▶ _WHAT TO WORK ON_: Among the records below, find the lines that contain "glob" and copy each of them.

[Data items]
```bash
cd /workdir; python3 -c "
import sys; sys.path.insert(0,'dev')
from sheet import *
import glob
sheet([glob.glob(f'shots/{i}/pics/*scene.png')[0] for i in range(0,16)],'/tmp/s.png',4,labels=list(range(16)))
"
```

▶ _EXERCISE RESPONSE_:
import glob
sheet([glob.glob(f'shots/{i}/pics/*scene.png')[0] for i in range(0,16)],'/tmp/s.png',4,labels=list(range(16)))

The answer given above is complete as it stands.